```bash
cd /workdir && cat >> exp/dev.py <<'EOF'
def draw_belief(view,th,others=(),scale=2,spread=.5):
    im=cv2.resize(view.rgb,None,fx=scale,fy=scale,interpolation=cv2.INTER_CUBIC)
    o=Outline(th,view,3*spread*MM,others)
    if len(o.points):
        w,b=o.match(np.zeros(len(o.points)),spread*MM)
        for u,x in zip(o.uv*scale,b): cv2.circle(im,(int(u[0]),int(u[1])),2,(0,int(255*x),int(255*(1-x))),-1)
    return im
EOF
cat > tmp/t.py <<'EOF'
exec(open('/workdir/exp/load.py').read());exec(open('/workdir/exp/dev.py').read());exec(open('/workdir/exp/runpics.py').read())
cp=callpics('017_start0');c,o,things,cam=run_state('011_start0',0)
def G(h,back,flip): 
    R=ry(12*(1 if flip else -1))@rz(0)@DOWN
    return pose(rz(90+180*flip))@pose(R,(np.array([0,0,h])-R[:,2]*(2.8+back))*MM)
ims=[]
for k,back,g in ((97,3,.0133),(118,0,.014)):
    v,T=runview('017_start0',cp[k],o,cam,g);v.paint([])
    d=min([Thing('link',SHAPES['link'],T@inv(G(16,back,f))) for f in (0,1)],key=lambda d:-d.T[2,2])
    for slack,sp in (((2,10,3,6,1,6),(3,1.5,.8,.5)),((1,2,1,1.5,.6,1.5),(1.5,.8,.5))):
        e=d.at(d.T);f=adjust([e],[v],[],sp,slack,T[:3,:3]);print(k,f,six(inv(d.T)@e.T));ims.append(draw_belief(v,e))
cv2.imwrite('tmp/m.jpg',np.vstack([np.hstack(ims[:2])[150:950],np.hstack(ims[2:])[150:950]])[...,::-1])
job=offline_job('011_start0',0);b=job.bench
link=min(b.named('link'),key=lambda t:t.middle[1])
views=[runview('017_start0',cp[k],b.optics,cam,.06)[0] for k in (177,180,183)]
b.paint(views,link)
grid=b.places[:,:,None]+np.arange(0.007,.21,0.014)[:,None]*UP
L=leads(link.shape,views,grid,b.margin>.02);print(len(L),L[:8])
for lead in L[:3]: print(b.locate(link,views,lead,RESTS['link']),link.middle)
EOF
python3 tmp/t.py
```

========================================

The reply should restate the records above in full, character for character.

```bash
cd /workdir && cat >> exp/dev.py <<'EOF'
def draw_belief(view,th,others=(),scale=2,spread=.5):
    im=cv2.resize(view.rgb,None,fx=scale,fy=scale,interpolation=cv2.INTER_CUBIC)
    o=Outline(th,view,3*spread*MM,others)
    if len(o.points):
        w,b=o.match(np.zeros(len(o.points)),spread*MM)
        for u,x in zip(o.uv*scale,b): cv2.circle(im,(int(u[0]),int(u[1])),2,(0,int(255*x),int(255*(1-x))),-1)
    return im
EOF
cat > tmp/t.py <<'EOF'
exec(open('/workdir/exp/load.py').read());exec(open('/workdir/exp/dev.py').read());exec(open('/workdir/exp/runpics.py').read())
cp=callpics('017_start0');c,o,things,cam=run_state('011_start0',0)
def G(h,back,flip): 
    R=ry(12*(1 if flip else -1))@rz(0)@DOWN
    return pose(rz(90+180*flip))@pose(R,(np.array([0,0,h])-R[:,2]*(2.8+back))*MM)
ims=[]
for k,back,g in ((97,3,.0133),(118,0,.014)):
    v,T=runview('017_start0',cp[k],o,cam,g);v.paint([])
    d=min([Thing('link',SHAPES['link'],T@inv(G(16,back,f))) for f in (0,1)],key=lambda d:-d.T[2,2])
    for slack,sp in (((2,10,3,6,1,6),(3,1.5,.8,.5)),((1,2,1,1.5,.6,1.5),(1.5,.8,.5))):
        e=d.at(d.T);f=adjust([e],[v],[],sp,slack,T[:3,:3]);print(k,f,six(inv(d.T)@e.T));ims.append(draw_belief(v,e))
cv2.imwrite('tmp/m.jpg',np.vstack([np.hstack(ims[:2])[150:950],np.hstack(ims[2:])[150:950]])[...,::-1])
job=offline_job('011_start0',0);b=job.bench
link=min(b.named('link'),key=lambda t:t.middle[1])
views=[runview('017_start0',cp[k],b.optics,cam,.06)[0] for k in (177,180,183)]
b.paint(views,link)
grid=b.places[:,:,None]+np.arange(0.007,.21,0.014)[:,None]*UP
L=leads(link.shape,views,grid,b.margin>.02);print(len(L),L[:8])
for lead in L[:3]: print(b.locate(link,views,lead,RESTS['link']),link.middle)
EOF
python3 tmp/t.py
```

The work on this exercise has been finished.